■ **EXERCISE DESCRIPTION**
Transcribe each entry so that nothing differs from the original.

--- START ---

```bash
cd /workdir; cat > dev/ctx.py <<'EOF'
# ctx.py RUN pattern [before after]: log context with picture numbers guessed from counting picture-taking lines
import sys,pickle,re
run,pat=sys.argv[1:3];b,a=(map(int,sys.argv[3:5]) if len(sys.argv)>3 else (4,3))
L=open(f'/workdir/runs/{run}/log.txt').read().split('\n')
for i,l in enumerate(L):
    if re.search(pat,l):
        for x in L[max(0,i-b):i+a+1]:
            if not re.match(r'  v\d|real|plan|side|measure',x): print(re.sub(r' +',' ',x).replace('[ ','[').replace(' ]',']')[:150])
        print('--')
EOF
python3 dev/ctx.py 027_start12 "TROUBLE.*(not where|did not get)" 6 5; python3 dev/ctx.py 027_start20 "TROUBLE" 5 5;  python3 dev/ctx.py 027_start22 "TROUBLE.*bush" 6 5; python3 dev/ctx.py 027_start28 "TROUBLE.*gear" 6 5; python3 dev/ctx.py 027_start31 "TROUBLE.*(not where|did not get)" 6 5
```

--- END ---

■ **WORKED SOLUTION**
```bash
cd /workdir; cat > dev/ctx.py <<'EOF'
# ctx.py RUN pattern [before after]: log context with picture numbers guessed from counting picture-taking lines
import sys,pickle,re
run,pat=sys.argv[1:3];b,a=(map(int,sys.argv[3:5]) if len(sys.argv)>3 else (4,3))
L=open(f'/workdir/runs/{run}/log.txt').read().split('\n')
for i,l in enumerate(L):
    if re.search(pat,l):
        for x in L[max(0,i-b):i+a+1]:
            if not re.match(r'  v\d|real|plan|side|measure',x): print(re.sub(r' +',' ',x).replace('[ ','[').replace(' ]',']')[:150])
        print('--')
EOF
python3 dev/ctx.py 027_start12 "TROUBLE.*(not where|did not get)" 6 5; python3 dev/ctx.py 027_start20 "TROUBLE" 5 5;  python3 dev/ctx.py 027_start22 "TROUBLE.*bush" 6 5; python3 dev/ctx.py 027_start28 "TROUBLE.*gear" 6 5; python3 dev/ctx.py 027_start31 "TROUBLE.*(not where|did not get)" 6 5
```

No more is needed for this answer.